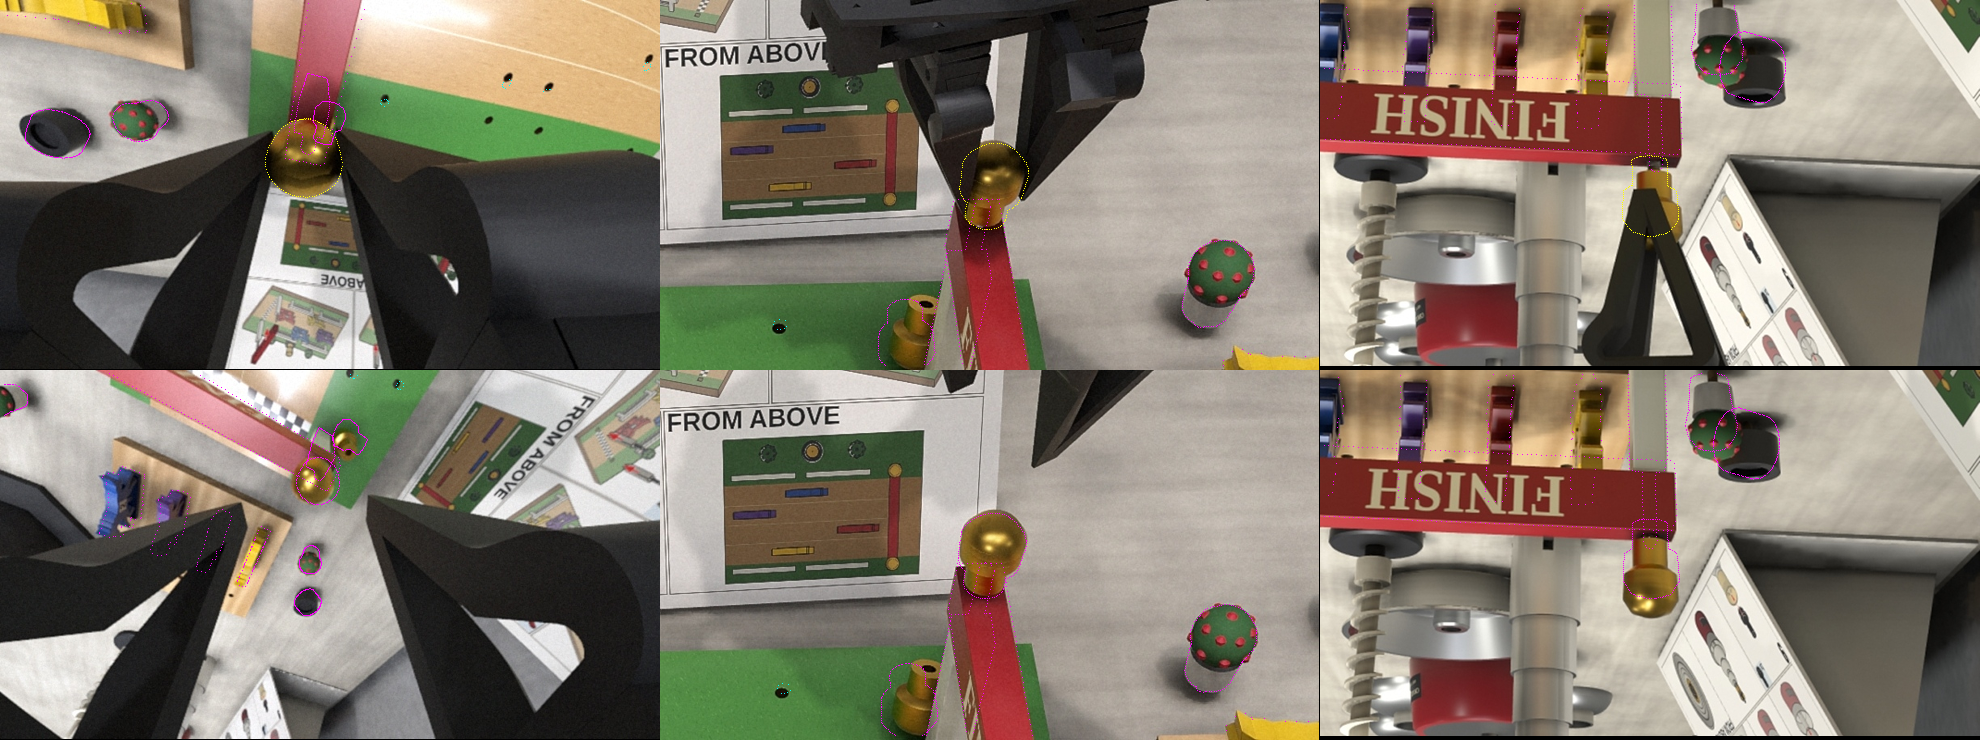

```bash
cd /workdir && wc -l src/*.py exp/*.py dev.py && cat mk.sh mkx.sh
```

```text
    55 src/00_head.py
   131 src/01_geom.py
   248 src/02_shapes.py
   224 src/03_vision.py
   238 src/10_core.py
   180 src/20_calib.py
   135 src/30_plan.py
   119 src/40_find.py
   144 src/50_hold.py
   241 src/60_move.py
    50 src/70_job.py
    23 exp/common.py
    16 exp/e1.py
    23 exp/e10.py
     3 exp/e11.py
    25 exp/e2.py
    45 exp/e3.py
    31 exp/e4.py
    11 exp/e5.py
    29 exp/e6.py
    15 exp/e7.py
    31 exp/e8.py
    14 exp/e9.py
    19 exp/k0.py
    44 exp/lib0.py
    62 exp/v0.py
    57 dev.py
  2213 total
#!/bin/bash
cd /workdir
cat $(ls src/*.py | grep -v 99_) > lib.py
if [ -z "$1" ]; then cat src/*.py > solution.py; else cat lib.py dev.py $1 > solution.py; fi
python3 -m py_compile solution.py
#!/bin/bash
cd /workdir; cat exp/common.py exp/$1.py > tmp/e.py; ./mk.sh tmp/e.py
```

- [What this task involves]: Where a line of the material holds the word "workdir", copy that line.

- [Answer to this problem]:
cd /workdir && wc -l src/*.py exp/*.py dev.py && cat mk.sh mkx.sh
cd /workdir
cd /workdir; cat exp/common.py exp/$1.py > tmp/e.py; ./mk.sh tmp/e.py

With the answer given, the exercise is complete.